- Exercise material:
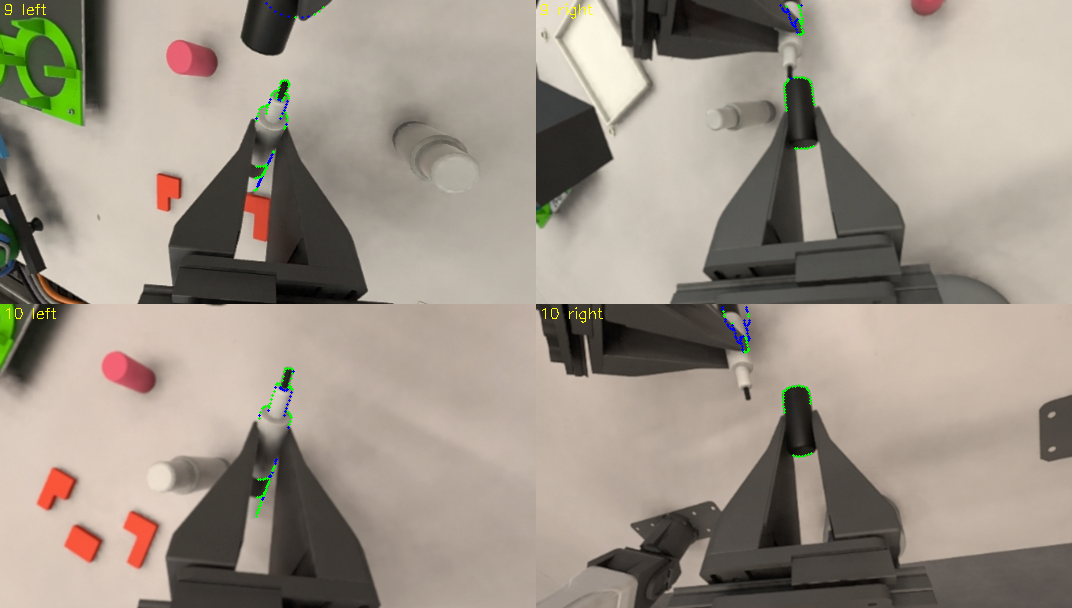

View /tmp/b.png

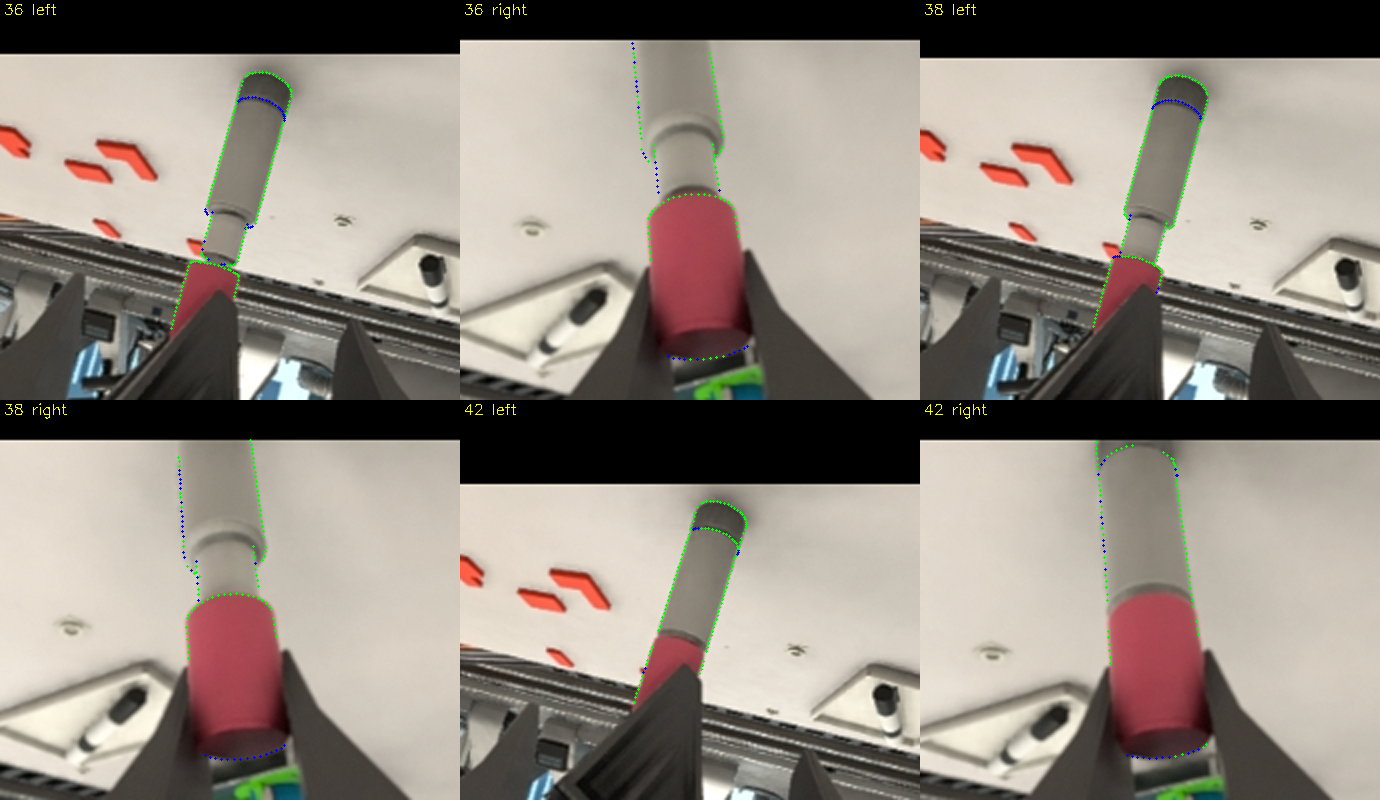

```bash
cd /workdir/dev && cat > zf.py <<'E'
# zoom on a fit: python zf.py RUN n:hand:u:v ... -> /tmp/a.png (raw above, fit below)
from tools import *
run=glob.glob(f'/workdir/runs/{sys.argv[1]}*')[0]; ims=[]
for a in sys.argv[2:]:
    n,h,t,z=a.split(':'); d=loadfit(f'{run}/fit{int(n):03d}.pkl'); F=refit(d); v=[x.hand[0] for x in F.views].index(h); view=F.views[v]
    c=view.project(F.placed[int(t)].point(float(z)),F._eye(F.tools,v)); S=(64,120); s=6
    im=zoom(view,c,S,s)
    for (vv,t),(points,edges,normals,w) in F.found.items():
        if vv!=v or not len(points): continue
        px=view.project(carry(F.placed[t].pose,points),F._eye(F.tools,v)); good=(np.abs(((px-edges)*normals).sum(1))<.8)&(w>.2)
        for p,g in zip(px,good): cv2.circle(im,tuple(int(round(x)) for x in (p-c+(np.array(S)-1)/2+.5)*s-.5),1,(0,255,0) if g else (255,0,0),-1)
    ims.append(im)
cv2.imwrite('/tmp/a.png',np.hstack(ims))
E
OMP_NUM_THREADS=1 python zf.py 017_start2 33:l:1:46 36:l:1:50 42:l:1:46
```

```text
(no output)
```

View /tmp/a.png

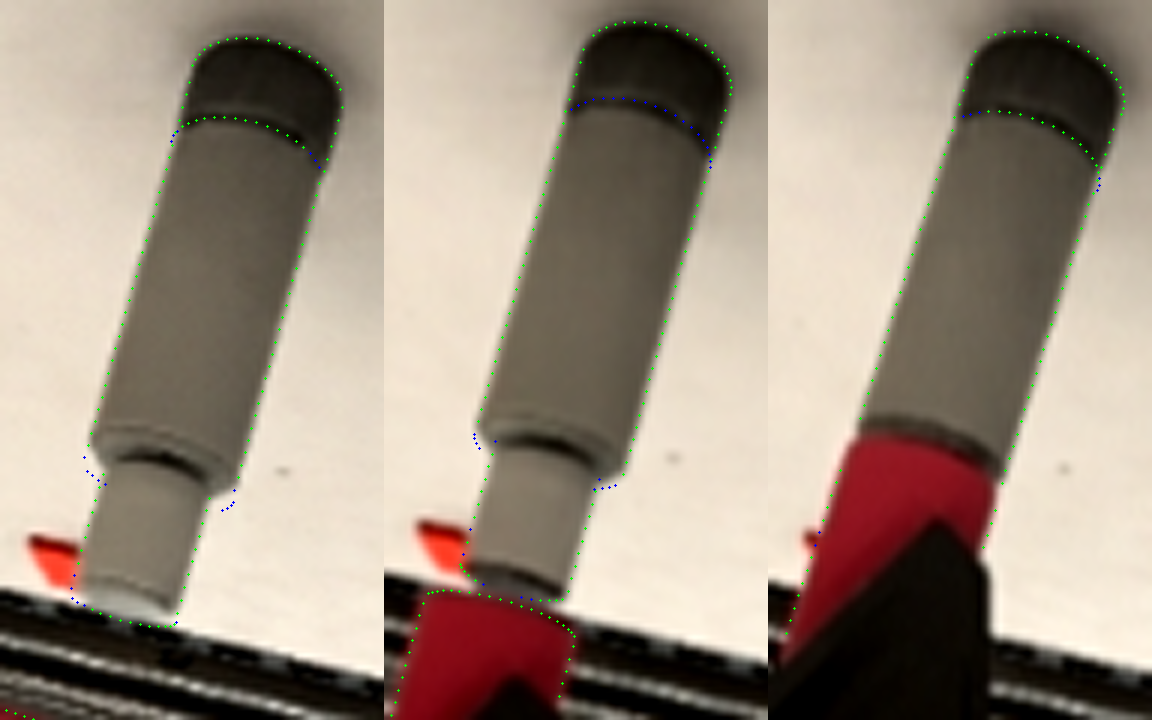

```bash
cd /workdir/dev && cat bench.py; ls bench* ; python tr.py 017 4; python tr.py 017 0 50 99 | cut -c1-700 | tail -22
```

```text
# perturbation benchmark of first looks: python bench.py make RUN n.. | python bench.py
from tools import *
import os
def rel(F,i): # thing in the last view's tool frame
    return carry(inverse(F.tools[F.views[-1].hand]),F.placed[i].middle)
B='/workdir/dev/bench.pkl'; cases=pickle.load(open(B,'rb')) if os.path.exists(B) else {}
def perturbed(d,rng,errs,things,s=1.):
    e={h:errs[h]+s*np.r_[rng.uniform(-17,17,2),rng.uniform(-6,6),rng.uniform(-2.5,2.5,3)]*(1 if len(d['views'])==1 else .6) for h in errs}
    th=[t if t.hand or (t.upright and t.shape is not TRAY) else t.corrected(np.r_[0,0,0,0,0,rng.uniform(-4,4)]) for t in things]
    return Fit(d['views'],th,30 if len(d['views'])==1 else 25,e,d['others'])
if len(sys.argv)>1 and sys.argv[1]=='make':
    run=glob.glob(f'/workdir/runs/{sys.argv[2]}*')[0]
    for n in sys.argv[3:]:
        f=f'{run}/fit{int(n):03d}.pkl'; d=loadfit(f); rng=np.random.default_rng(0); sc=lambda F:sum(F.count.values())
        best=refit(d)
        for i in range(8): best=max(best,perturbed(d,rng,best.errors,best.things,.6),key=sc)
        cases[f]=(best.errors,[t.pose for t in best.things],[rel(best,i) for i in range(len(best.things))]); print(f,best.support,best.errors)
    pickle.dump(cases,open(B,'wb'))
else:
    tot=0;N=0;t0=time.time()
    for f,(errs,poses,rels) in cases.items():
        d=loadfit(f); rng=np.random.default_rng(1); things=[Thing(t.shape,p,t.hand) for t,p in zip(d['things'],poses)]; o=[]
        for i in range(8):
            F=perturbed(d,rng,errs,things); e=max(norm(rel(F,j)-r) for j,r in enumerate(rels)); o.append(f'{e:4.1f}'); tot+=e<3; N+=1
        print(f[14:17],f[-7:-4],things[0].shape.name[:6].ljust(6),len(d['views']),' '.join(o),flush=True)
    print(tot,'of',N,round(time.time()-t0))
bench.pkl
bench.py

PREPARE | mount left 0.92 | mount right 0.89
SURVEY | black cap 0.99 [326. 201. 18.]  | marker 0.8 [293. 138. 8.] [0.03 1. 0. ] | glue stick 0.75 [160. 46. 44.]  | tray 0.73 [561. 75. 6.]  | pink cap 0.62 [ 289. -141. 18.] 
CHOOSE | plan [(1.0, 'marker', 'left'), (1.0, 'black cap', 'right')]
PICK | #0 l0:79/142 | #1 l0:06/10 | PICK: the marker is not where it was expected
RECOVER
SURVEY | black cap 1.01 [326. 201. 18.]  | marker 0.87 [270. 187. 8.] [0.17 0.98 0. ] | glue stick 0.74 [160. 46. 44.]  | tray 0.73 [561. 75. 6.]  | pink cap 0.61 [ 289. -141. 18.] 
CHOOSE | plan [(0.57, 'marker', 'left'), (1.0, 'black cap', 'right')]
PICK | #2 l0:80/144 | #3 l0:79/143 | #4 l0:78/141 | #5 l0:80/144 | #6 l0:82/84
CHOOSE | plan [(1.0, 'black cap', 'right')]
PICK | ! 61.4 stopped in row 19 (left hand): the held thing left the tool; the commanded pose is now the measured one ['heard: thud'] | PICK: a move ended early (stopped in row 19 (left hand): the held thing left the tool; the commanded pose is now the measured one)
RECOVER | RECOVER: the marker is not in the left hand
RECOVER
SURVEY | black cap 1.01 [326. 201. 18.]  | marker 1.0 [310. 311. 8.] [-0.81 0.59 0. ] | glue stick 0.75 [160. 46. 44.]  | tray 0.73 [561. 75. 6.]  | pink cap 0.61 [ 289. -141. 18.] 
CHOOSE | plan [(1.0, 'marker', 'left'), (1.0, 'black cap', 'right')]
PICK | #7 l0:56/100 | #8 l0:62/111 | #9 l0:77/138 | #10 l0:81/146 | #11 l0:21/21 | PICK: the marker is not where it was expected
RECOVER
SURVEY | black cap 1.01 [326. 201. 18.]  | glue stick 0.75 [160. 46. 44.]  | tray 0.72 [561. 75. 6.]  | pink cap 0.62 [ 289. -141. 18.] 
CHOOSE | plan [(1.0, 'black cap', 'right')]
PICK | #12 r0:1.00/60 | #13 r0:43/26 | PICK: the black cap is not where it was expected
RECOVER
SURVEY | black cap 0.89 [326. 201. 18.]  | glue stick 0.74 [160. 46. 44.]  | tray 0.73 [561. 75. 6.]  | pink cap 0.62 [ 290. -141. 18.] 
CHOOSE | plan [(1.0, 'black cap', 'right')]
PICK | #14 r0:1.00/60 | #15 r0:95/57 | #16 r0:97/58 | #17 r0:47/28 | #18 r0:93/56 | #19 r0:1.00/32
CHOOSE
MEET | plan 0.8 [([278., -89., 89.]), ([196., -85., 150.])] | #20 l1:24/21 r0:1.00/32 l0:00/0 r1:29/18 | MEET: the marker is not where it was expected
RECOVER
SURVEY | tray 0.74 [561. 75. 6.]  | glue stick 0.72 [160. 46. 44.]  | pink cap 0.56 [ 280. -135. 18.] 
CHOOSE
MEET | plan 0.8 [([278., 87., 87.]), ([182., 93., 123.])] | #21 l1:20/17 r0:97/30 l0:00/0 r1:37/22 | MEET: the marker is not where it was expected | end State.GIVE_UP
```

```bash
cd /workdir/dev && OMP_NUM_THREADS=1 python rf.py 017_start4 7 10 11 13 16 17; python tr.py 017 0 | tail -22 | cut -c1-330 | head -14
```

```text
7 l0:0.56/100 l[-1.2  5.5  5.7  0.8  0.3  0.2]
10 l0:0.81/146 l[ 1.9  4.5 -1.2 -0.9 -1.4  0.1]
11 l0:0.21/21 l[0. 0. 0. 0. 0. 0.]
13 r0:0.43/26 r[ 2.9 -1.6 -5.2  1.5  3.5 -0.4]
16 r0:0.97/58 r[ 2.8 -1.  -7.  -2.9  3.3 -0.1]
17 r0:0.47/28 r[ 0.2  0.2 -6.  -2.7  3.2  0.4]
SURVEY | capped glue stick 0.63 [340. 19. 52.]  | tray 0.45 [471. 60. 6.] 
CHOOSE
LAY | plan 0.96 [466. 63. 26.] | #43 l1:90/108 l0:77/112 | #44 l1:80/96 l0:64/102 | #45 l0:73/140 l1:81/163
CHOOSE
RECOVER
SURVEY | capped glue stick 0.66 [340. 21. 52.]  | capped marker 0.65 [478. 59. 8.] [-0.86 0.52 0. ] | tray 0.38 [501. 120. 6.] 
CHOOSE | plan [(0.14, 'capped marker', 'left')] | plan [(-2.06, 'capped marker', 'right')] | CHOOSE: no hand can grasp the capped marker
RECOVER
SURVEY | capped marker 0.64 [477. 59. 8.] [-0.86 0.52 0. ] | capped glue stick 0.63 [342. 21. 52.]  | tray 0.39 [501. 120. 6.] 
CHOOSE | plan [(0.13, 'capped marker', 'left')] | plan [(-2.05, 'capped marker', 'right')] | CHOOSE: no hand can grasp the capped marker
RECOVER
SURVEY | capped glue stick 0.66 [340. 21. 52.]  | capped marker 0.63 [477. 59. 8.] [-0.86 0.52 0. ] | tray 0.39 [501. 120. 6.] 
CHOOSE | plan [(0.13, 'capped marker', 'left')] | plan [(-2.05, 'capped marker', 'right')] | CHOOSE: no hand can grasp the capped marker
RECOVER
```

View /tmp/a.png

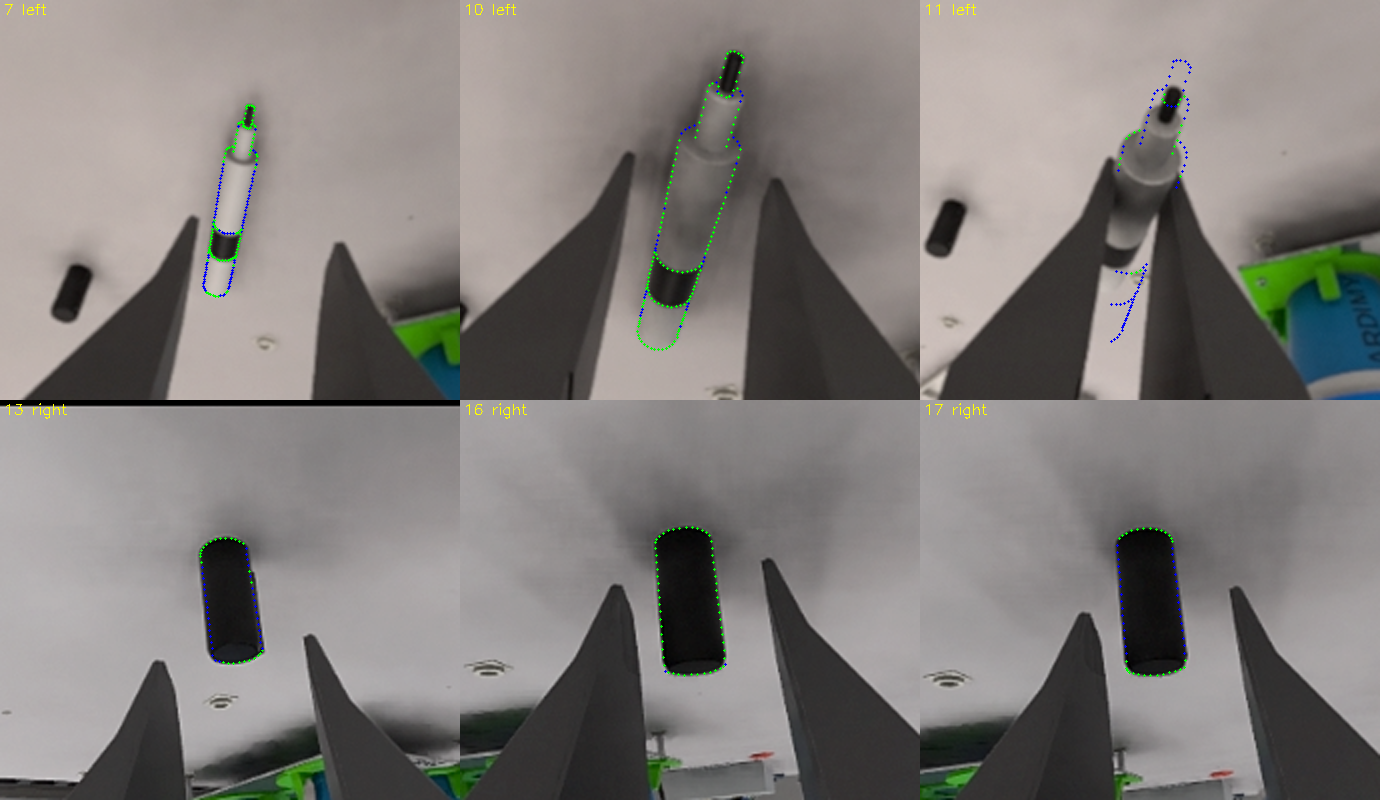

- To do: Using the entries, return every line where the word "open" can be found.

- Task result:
B='/workdir/dev/bench.pkl'; cases=pickle.load(open(B,'rb')) if os.path.exists(B) else {}
    pickle.dump(cases,open(B,'wb'))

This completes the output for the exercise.